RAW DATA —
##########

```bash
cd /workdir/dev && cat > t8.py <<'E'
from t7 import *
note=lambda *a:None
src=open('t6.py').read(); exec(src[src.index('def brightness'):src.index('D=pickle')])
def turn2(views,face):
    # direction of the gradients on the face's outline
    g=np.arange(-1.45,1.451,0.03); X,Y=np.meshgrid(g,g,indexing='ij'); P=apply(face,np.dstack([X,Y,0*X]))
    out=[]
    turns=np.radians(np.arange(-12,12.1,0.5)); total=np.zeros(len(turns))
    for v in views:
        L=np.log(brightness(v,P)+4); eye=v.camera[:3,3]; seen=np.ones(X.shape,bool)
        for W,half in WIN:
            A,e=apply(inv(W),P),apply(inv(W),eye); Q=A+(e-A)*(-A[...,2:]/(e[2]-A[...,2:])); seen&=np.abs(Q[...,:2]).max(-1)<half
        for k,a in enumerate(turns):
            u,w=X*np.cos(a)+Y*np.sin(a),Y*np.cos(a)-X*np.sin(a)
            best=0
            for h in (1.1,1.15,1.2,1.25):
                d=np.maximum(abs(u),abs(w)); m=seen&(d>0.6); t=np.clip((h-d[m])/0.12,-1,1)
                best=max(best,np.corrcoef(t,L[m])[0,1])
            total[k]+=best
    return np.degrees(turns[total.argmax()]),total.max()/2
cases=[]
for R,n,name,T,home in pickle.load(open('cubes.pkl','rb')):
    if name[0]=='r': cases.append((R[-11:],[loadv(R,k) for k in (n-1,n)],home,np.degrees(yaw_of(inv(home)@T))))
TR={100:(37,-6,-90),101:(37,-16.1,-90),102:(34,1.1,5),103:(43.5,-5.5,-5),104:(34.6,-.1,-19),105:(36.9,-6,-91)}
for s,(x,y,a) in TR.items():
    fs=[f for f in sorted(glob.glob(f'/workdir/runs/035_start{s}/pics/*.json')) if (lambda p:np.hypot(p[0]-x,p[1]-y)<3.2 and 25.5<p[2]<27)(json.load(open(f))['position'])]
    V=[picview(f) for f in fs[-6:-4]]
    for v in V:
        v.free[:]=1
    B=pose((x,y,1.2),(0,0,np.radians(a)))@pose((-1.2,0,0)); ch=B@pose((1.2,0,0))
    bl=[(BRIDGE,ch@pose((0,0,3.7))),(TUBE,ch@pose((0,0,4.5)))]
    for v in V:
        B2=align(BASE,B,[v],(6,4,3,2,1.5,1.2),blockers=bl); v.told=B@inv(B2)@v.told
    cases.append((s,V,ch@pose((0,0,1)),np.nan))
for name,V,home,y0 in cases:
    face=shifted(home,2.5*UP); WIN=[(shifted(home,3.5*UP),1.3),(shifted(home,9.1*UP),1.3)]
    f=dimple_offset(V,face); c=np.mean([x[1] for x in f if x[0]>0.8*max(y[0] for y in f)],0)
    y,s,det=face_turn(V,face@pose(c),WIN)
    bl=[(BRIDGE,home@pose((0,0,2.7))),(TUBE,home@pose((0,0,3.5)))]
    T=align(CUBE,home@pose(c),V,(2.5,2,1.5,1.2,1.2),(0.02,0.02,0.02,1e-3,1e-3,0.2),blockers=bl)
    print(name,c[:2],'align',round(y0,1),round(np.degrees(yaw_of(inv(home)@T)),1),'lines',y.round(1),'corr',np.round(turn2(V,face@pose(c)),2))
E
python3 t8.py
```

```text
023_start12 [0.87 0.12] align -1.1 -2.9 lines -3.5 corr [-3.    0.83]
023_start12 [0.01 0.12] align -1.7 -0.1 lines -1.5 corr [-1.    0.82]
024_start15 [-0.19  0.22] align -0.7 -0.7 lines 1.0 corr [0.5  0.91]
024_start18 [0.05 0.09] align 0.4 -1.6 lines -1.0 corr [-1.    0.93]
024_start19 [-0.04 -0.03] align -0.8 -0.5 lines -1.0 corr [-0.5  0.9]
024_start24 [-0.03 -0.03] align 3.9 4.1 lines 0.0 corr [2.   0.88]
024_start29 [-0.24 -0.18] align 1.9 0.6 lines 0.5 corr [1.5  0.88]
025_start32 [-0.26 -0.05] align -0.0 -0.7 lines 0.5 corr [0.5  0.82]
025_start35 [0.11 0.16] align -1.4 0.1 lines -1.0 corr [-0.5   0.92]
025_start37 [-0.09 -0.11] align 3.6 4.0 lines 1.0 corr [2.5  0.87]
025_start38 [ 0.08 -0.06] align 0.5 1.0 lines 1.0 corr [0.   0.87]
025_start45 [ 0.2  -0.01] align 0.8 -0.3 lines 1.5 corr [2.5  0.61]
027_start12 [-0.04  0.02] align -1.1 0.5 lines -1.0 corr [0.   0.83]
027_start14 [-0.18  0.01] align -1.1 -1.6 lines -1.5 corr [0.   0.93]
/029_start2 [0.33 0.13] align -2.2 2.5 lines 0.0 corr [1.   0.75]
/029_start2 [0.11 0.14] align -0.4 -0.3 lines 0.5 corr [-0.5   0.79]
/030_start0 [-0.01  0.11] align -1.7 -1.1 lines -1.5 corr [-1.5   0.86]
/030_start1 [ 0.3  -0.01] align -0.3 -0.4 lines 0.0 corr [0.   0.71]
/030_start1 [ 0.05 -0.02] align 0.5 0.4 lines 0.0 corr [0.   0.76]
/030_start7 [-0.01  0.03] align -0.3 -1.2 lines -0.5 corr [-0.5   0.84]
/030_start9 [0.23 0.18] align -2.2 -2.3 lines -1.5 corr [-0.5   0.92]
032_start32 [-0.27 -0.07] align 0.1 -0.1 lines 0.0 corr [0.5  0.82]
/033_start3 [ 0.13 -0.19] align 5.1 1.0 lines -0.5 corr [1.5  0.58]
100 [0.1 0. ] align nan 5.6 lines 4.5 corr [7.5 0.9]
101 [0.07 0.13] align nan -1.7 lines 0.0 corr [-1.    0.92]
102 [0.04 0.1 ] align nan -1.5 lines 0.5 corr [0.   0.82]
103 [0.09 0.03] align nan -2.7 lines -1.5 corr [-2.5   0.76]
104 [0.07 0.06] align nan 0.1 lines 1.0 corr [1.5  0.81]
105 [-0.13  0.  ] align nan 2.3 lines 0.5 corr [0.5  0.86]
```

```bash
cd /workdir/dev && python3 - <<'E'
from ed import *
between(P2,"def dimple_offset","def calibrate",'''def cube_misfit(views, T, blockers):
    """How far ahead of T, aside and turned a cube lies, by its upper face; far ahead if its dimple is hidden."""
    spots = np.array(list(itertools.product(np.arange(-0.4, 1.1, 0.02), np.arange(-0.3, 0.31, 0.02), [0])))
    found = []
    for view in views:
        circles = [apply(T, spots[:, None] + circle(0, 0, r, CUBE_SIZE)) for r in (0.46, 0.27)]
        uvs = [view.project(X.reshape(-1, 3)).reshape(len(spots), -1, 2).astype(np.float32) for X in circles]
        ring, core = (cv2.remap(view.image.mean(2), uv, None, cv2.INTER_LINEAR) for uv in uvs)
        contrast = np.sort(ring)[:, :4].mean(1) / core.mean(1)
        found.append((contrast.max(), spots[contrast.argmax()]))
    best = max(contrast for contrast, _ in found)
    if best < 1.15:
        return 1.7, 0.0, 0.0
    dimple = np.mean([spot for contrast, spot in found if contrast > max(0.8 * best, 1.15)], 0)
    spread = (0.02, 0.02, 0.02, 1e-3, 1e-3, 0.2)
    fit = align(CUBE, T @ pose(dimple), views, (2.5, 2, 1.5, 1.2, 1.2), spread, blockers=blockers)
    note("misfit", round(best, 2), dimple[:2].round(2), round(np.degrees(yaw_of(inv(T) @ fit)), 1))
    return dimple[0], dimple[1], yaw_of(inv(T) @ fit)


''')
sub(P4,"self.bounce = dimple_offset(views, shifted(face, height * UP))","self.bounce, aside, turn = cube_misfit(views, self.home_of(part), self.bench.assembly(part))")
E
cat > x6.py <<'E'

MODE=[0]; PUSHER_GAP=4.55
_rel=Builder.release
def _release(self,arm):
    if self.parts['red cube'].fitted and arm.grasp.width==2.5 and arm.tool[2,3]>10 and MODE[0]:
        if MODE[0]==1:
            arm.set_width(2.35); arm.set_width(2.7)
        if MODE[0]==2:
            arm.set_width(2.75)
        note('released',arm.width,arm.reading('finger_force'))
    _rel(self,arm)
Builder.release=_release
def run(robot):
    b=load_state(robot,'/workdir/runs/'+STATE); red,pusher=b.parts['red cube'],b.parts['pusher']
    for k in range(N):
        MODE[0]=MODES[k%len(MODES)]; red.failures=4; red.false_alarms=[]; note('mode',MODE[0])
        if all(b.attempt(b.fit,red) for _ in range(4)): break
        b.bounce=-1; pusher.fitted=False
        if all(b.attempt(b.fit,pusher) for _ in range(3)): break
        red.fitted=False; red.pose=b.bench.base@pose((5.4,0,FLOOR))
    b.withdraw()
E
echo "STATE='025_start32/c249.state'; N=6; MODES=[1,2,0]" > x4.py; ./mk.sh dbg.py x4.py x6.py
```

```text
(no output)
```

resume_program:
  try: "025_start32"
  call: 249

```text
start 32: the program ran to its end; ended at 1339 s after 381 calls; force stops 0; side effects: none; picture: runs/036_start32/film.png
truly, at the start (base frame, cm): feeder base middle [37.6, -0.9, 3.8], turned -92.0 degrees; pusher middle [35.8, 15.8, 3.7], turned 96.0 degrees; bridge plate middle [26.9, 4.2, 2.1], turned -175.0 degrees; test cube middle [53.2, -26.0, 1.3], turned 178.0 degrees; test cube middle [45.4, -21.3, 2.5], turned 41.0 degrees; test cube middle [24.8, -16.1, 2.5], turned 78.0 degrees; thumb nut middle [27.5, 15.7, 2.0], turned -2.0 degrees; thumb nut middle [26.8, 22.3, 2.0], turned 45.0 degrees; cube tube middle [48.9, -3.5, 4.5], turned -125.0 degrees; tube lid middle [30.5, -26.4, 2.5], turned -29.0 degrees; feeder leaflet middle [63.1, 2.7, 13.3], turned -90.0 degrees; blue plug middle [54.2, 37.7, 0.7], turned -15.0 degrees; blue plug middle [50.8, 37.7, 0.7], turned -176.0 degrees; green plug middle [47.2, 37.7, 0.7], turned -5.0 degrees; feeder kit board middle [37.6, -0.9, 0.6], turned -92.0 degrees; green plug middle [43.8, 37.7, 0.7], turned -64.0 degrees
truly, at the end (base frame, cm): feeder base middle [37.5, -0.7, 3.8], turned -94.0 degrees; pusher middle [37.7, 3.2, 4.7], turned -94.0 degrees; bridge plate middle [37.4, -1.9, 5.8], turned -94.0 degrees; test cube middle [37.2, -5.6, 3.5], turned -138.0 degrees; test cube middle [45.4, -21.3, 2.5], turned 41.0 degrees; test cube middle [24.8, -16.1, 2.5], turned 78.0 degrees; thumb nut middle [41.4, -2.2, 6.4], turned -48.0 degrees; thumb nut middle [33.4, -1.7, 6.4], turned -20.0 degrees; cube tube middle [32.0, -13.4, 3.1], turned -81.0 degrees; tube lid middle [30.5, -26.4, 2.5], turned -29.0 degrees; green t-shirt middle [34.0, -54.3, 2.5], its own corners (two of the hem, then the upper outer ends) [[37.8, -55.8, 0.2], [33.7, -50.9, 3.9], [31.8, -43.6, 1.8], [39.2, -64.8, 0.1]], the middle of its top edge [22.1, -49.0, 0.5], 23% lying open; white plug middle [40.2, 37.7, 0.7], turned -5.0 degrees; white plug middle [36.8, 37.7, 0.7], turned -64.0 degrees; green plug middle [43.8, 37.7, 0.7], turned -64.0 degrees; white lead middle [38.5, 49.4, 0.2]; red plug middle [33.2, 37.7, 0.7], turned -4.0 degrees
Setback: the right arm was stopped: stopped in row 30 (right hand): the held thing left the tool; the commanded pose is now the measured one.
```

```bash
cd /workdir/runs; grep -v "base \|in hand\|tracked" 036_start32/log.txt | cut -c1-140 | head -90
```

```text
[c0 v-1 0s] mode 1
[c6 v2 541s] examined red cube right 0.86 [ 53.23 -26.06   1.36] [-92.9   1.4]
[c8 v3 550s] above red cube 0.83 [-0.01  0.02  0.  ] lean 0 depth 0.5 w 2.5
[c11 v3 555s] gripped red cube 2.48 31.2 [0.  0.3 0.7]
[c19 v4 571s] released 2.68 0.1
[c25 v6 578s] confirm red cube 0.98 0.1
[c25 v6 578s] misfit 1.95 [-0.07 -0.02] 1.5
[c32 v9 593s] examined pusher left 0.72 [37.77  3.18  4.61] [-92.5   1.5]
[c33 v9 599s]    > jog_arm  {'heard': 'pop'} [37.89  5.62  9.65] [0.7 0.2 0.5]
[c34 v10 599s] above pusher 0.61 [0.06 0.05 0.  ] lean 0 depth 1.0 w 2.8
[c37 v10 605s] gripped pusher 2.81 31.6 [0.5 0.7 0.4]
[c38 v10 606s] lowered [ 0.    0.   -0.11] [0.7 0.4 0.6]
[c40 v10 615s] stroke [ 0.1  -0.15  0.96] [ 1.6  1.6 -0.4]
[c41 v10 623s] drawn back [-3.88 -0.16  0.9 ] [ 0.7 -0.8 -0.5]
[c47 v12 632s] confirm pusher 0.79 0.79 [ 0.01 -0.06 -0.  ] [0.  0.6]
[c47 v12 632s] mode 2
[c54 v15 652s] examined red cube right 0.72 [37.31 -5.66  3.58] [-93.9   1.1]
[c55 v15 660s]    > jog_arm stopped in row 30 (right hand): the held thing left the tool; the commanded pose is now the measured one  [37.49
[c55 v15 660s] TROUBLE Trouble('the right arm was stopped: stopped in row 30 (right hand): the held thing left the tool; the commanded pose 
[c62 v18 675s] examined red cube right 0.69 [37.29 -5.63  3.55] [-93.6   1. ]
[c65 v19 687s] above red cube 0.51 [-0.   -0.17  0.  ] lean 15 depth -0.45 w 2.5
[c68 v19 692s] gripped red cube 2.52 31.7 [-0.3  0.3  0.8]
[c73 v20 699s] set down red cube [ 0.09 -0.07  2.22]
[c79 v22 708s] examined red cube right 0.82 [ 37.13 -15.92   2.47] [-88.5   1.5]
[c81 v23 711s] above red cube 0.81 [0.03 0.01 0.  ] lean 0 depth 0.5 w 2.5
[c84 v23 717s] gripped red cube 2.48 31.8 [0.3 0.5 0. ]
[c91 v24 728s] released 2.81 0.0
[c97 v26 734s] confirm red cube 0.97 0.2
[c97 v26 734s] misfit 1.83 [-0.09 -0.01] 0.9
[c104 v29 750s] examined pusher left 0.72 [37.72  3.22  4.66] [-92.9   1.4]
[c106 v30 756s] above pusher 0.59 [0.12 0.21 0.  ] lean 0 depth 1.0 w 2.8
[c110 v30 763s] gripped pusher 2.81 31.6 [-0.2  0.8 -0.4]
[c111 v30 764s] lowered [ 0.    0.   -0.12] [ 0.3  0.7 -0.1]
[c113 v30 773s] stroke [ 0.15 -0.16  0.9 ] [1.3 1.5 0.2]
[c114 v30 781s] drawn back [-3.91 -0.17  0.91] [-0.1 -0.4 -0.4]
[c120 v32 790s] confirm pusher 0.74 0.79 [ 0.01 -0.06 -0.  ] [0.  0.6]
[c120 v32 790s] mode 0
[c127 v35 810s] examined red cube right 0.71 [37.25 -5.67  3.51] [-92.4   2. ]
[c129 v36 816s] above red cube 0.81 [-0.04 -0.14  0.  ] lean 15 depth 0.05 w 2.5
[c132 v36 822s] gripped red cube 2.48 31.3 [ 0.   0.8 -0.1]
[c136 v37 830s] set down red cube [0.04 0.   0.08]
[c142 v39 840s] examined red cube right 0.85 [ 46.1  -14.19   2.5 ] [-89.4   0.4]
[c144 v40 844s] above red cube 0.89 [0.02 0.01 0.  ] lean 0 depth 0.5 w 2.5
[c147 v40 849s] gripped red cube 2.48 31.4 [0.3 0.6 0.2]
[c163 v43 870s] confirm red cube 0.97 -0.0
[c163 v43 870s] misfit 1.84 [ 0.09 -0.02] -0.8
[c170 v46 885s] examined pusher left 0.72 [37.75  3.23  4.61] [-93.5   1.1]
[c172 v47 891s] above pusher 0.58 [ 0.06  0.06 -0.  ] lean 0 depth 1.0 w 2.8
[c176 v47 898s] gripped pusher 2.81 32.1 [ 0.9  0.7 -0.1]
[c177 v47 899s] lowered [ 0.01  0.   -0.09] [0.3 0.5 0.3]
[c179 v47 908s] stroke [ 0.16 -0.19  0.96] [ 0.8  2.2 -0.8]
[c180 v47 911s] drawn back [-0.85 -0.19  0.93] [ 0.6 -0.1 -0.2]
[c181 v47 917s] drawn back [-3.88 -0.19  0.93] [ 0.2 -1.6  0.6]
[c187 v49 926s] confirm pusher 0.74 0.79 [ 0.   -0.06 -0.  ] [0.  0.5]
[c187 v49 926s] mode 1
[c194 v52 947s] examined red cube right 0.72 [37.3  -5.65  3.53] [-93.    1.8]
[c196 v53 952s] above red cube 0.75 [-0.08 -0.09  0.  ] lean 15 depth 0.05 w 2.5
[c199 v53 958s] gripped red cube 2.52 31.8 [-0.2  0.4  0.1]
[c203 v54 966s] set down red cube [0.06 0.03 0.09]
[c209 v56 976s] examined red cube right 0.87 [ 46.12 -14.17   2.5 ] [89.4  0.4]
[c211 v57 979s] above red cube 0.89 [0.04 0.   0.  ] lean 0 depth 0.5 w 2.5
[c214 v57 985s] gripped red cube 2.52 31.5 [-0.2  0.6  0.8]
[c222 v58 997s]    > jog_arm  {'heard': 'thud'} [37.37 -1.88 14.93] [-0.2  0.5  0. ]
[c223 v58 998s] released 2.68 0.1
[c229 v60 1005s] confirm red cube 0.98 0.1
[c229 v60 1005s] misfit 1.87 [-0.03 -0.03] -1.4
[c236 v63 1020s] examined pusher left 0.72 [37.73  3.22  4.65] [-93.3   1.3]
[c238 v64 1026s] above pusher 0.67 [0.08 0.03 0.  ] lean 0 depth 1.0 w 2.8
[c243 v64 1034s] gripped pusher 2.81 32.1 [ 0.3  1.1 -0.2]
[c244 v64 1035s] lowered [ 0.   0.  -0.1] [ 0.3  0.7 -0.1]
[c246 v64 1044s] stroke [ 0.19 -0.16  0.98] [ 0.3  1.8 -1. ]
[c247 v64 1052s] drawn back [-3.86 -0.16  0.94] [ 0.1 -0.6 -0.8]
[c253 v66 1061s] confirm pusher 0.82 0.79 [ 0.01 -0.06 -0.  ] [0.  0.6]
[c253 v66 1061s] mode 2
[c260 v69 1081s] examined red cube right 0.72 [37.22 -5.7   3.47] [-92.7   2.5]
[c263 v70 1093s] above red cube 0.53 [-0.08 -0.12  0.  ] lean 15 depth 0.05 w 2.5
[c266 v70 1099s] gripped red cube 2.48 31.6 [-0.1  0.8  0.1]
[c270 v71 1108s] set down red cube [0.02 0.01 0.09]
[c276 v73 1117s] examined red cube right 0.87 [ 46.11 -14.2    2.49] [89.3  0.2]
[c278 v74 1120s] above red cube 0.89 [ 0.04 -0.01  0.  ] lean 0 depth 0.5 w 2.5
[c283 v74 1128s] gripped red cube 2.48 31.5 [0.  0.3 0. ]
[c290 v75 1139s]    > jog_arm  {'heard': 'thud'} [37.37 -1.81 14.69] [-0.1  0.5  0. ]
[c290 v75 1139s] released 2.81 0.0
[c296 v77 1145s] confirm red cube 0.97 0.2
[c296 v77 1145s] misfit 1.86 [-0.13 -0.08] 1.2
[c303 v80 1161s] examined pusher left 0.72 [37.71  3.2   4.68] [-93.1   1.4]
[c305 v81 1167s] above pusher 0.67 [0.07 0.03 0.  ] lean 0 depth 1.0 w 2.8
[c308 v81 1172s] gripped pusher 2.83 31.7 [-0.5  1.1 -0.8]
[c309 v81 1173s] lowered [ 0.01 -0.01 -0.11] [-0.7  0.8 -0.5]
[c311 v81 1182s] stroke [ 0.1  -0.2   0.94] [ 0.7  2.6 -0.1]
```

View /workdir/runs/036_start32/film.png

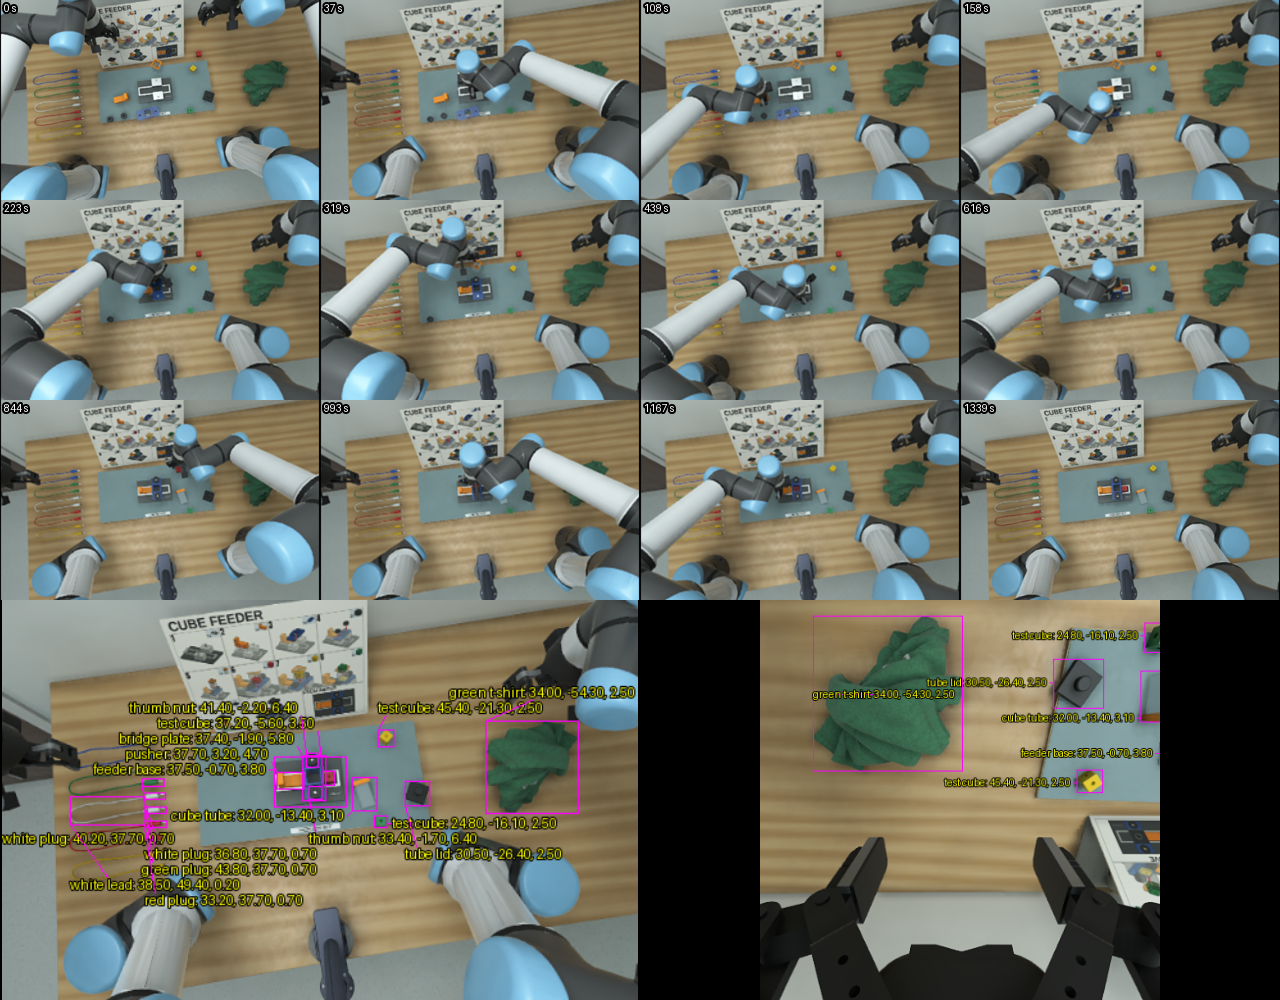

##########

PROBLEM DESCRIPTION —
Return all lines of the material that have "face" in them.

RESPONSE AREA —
def turn2(views,face):
    # direction of the gradients on the face's outline
    g=np.arange(-1.45,1.451,0.03); X,Y=np.meshgrid(g,g,indexing='ij'); P=apply(face,np.dstack([X,Y,0*X]))
    face=shifted(home,2.5*UP); WIN=[(shifted(home,3.5*UP),1.3),(shifted(home,9.1*UP),1.3)]
    f=dimple_offset(V,face); c=np.mean([x[1] for x in f if x[0]>0.8*max(y[0] for y in f)],0)
    y,s,det=face_turn(V,face@pose(c),WIN)
    print(name,c[:2],'align',round(y0,1),round(np.degrees(yaw_of(inv(home)@T)),1),'lines',y.round(1),'corr',np.round(turn2(V,face@pose(c)),2))
    """How far ahead of T, aside and turned a cube lies, by its upper face; far ahead if its dimple is hidden."""
sub(P4,"self.bounce = dimple_offset(views, shifted(face, height * UP))","self.bounce, aside, turn = cube_misfit(views, self.home_of(part), self.bench.assembly(part))")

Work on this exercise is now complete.